Jeph Jerman, Tim Barnes : Versatile Ambience (IDEA Intermedia, 2016)

jeph jerman tim barnes versatile ambience

Si je me plie aux règles du jeu qu’a l’air de me proposer ce beau (et lourd) vinyle, je devrais essayer de reconnaître les instruments utilisés par couche, les uns après les autres… Après un vieux magnéto-trifouille et une cigale synthétique (ô chant rapide, suspens ton vol), je dirais un violon joué à l’archet et une clarinette… Mais voilà que déjà se fait entendre un autre instrument… un orgue, non ?

Ce jeu, c’est celui de Jeph Jerman & Tim Barnes, qui collaborent depuis une douzaine d’années, mastered by Rashad Becker, & auquel on arrête de jouer assez vite. Non pas parce qu’on n’y comprend plus rien (je maintiens : une clarinette, ou un basson, et un archet au moins) mais parce qu’on a autre chose à faire et que cet autre chose c’est : l’écouter. D’autant que plus on avance et plus il y a de matière : après les instruments acoustiques (dans la pochette du disque, je trouve la liste des participants : Aaron Michael Butler, Ken Vandermark, Sara Soltau, Jacob Duncan, Rachel Short, Bret Berry), voilà le vent qui souffle et des bêtes qui vocifèrent.

Les indications ne disent pas par contre dans quelles conditions le disque a été enregistré, qui des field recordings ou des instruments sont arrivés le premier, par exemple, ou encore pourquoi le tout premier larsen de la face B détruit tout cet ouvrage de couches ? Pour un autre bel ouvrage, du reste : concret-brut-abstract-noise, avec voix & autres inserts préenregistrés, moteurs & souffleries… Versatile, pour sûr !, et un seul défaut avec ça : que ce 33 tours de taille tourne à la vitesse d’un 45…





jerman barnes

Jeph Jerman, Tim Barnes : Versatile Ambience
IDEA
Edition : 2016.
LP : A-B/ Versatile Ambience
Pierre Cécile © Le son du grisli



Jeph Jerman, Tim Barnes : Matterings (Erstwhile, 2015)
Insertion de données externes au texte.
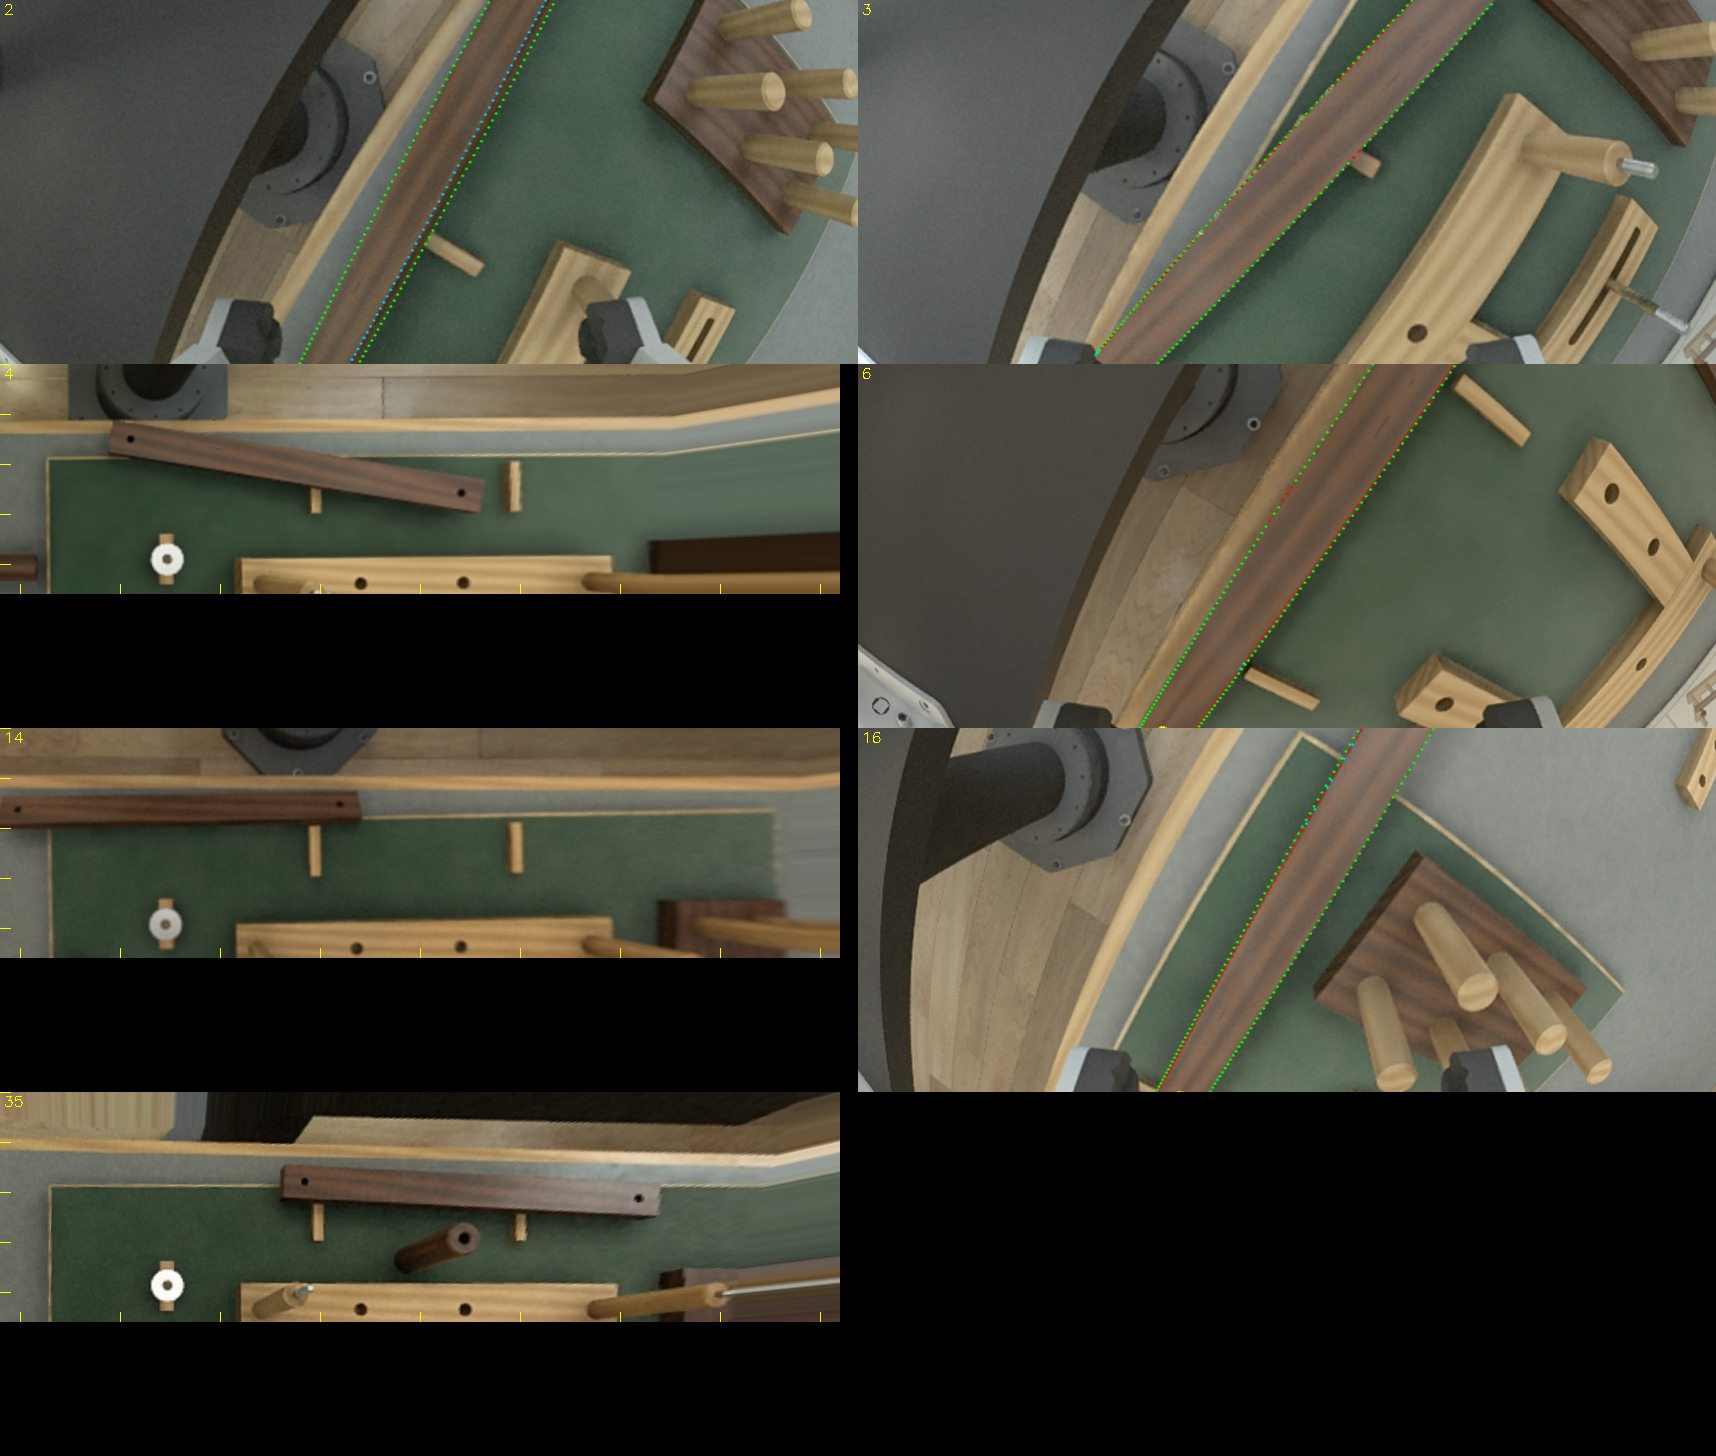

jeph jerman tim barnes matterings

Ce qui leur importe – et même : les travaille –, Jeph Jerman et Tim Barnes sont allés le capturer à et autour de Cottonwood, Arizona, et Louisville, Kentucky. Ces Matterings sont néanmoins pour les deux hommes – qui ont déjà plusieurs fois collaboré – devenus une habitude : transformation de field recordings en éléments de musique électroacoustique et jeu (souvent percussif) sur objets divers.

Découpant les arides paysages qu’ils explorent en zones de prospection, Jerman et Barnes pistent la rumeur géologique – pouls enfoui de la roche ou chant souterrain de l’érosion – pour la parer ensuite de battements sourds, de lignes d’aigus, de rythmes minuscules… Une fois fait, c’est à une réinvention de l’espace que s’attèle le duo, élaguant ses enregistrements ou les polissant afin de mettre au jour une musique différente, plus personnelle peut-être : ambient concrète que l’invitation faite à Rachel Short (cor et voix) et Jackie Royce (basson et voix) change, sur Bight, en refrain d’éther. Ainsi, de Cottonwood et de Louisville qu’ils ont prospectés, Jeph Jerman et Tim Barnes ont amplement élargi la périphérie.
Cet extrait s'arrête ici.